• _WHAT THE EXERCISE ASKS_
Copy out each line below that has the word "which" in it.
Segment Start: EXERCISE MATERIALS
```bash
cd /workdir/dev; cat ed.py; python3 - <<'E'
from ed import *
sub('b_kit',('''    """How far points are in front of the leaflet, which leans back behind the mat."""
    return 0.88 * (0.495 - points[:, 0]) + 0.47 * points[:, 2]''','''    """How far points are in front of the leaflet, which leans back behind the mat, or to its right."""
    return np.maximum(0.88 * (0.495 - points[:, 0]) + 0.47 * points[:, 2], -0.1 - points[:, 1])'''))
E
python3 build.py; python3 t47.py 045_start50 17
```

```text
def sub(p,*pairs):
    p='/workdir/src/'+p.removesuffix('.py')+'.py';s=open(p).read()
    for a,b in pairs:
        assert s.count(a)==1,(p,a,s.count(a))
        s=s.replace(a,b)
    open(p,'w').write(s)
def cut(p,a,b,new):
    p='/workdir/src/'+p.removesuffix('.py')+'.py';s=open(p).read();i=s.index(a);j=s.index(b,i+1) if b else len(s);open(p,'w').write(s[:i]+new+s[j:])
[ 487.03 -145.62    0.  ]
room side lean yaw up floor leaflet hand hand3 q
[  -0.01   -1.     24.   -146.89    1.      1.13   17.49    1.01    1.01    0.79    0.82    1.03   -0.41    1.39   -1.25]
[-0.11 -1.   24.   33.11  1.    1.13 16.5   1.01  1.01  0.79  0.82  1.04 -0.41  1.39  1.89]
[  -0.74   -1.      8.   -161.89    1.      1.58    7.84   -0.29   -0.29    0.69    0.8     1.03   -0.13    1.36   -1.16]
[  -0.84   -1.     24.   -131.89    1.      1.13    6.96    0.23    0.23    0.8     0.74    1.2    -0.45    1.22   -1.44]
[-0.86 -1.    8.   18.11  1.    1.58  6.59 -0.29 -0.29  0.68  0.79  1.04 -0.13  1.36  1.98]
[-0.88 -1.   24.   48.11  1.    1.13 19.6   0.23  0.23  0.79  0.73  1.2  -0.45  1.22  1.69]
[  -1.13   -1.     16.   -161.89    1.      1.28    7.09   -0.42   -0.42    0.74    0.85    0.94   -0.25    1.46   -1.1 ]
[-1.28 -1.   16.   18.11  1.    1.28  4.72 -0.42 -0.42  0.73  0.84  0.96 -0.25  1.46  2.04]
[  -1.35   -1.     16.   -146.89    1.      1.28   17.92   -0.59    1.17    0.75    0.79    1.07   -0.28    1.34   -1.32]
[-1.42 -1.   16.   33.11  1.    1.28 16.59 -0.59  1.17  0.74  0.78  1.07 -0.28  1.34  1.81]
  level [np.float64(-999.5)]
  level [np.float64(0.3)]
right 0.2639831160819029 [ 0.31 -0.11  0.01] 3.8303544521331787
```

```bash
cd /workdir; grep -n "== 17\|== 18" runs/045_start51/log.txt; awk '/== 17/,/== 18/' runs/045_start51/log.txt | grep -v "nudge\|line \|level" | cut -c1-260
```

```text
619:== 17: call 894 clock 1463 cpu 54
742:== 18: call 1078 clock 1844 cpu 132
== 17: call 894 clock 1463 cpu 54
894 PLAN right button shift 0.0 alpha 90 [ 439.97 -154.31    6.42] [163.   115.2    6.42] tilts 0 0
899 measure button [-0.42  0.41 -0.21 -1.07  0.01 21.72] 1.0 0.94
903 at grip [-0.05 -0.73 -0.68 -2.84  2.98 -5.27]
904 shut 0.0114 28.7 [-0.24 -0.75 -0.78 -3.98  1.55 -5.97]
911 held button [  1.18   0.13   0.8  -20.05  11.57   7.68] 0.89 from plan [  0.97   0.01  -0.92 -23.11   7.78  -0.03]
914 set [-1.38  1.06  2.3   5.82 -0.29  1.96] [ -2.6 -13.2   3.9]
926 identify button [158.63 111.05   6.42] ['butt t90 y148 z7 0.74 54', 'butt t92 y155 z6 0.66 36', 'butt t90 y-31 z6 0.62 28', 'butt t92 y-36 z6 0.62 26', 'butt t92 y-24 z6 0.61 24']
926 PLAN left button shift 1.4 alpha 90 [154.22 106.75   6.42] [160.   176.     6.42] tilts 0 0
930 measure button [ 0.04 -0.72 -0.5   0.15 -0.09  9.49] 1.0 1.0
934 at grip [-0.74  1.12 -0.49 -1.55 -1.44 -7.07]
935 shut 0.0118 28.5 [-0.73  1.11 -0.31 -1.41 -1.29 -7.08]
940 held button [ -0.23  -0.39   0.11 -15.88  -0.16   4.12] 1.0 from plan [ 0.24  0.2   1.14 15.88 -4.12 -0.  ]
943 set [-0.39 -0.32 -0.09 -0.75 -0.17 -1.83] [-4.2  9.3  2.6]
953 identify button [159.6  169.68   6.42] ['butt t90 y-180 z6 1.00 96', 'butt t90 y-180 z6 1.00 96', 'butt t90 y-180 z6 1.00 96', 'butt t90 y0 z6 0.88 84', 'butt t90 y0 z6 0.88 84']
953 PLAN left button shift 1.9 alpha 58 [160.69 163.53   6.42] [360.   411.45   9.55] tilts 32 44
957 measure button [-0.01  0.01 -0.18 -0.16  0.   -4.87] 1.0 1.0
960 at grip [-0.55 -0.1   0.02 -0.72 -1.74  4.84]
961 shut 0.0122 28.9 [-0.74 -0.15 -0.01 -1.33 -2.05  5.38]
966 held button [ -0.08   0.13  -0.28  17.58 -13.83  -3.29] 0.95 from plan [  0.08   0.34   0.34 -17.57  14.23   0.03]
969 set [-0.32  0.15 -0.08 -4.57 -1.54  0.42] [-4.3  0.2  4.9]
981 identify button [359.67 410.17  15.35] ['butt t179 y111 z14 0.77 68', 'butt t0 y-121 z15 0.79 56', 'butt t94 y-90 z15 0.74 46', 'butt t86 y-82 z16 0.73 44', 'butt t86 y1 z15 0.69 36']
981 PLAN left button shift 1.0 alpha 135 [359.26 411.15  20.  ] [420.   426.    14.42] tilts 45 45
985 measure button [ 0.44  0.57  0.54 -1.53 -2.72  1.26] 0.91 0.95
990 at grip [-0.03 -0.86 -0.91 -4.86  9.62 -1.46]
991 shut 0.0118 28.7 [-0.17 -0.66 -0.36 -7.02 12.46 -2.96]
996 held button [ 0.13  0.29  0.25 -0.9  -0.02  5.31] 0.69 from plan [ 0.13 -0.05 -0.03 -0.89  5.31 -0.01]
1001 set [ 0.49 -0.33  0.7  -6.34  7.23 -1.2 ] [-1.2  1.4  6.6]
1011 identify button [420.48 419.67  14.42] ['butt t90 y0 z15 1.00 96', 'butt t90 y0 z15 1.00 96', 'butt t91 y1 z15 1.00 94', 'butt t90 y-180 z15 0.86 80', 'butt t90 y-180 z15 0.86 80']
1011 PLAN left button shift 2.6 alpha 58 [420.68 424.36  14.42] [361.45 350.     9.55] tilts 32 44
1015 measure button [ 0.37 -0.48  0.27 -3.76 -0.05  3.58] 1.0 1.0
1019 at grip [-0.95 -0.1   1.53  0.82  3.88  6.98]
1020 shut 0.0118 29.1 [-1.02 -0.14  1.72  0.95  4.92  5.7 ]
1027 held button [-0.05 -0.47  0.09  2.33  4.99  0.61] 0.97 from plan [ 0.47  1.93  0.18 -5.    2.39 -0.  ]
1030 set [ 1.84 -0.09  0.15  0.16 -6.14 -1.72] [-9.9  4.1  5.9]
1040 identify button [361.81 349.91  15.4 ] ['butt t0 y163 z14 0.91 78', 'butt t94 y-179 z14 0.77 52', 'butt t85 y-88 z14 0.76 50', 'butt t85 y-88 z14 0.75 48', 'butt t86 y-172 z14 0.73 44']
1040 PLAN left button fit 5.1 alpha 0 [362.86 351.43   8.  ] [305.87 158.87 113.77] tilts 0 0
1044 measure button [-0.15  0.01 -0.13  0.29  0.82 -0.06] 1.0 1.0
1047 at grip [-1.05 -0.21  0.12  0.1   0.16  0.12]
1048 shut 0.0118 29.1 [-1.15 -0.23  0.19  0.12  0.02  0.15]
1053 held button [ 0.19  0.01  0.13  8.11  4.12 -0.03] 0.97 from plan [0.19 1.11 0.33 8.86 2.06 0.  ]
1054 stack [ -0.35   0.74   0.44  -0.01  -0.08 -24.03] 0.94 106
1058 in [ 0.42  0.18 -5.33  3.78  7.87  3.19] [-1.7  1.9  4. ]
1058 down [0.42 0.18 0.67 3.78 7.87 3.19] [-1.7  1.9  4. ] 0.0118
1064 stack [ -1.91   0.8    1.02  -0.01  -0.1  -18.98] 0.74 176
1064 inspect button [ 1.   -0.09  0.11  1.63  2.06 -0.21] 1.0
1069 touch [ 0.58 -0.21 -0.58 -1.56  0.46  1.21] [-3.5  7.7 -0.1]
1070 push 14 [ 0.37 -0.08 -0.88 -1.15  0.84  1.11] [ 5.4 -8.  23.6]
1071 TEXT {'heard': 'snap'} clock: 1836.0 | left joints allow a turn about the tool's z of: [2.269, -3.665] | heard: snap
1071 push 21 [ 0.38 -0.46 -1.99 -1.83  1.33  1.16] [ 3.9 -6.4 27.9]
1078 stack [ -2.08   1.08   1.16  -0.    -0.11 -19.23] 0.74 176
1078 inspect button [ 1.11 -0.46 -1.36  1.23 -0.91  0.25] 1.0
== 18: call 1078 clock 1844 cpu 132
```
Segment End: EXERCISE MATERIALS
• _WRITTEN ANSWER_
sub('b_kit',('''    """How far points are in front of the leaflet, which leans back behind the mat."""
    return 0.88 * (0.495 - points[:, 0]) + 0.47 * points[:, 2]''','''    """How far points are in front of the leaflet, which leans back behind the mat, or to its right."""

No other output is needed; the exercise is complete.